“A Tragic Kind Of Wonderful” by Eric Lindstrom

This was one of those books where I wrote a kind of rubbish, half-hearted review on Goodreads with the intention of improving it the next day or when I’d had time to think about it, and then didn’t, and now here I am a month and a half later trying to remember literally anything about the book in order to fix the mess I left, but failing.

Damn you, past!me. Write better book reviews, will you?


Publication date: December 29th, 2016

The impression I’m getting from what I did write at the time, though, is that I found this book difficult to review because I didn’t know what I felt about it. It reminded me of something else I’d read, but I can’t remember what — a frustrating situation, as comparisons usually make for comprehensible reviews. I can’t even pinpoint exactly what the similarity was (tone? subject matter?). I know. Useless.

A Tragic Kind of Wonderful is about a girl with bipolar disorder recovering from her brother’s death, a fact which is only teased out slowly throughout the story despite being mentioned on the blurb. The reader therefore knows what she’s hinting at, but doesn’t know exactly what happened or how until nearly the end of the book. This allows you to join all sorts of dots, then rejoin them when you realise you were wrong about what picture they were forming, and eventually they create something that’s not quite either of those pictures.

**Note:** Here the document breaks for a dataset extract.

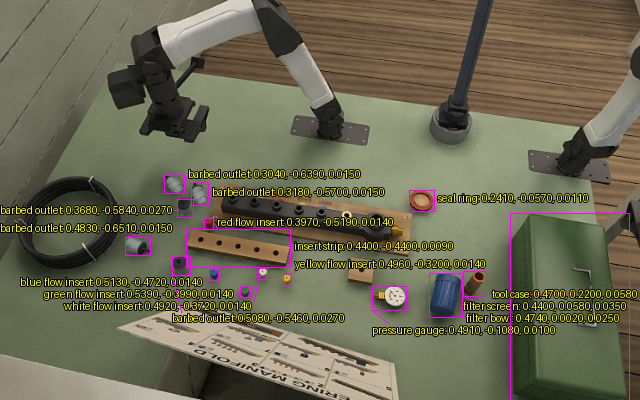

Actually, it does that with other events in the book, too, telling the story in reverse or at laest in a slightly back-to-front manner. It’s a bit confusing to start with: who are these friends of Mel’s? Who are the others? What happened between them? Who is anyone? It gets clearer quickly if you keep reading, and the charaters are mostly distinct enough to avoid confusion or overlap between them, which helps, too.

For a book about mental illness, this did a remarkable job of making me feel things without making me cry. Maybe that was because I don’t have bipolar, so it wasn’t as painfully relatable as some, or because the meds I was on at the time made crying kind of difficult (since coming off them I’m basically a waterfall). Aspects of it still spoke to me, as anxiety and depression and an obsessive creative brain like combining to make similar, if milder, symptoms. But obvisouly I can’t speak on the accuracy or sensitivity of the portrayal the way somebody who actually has bipolar could. It taught me a few things I didn’t know, though, and introduced me to some new terminology.

The blurb makes this sound like it’s romantic and I guess that’s not inaccurate — there is a love interest, but it’s far from the trope I feared, which is the horrible “person meets love of their life and is cured of all their problems” one. Not only is friendship portrayed as just as important and significant as romance, but there is also no magical cure for Mel’s bipolar — only gradual recovery to a point where she can cope. I think that’s something to appreciate in a story like this.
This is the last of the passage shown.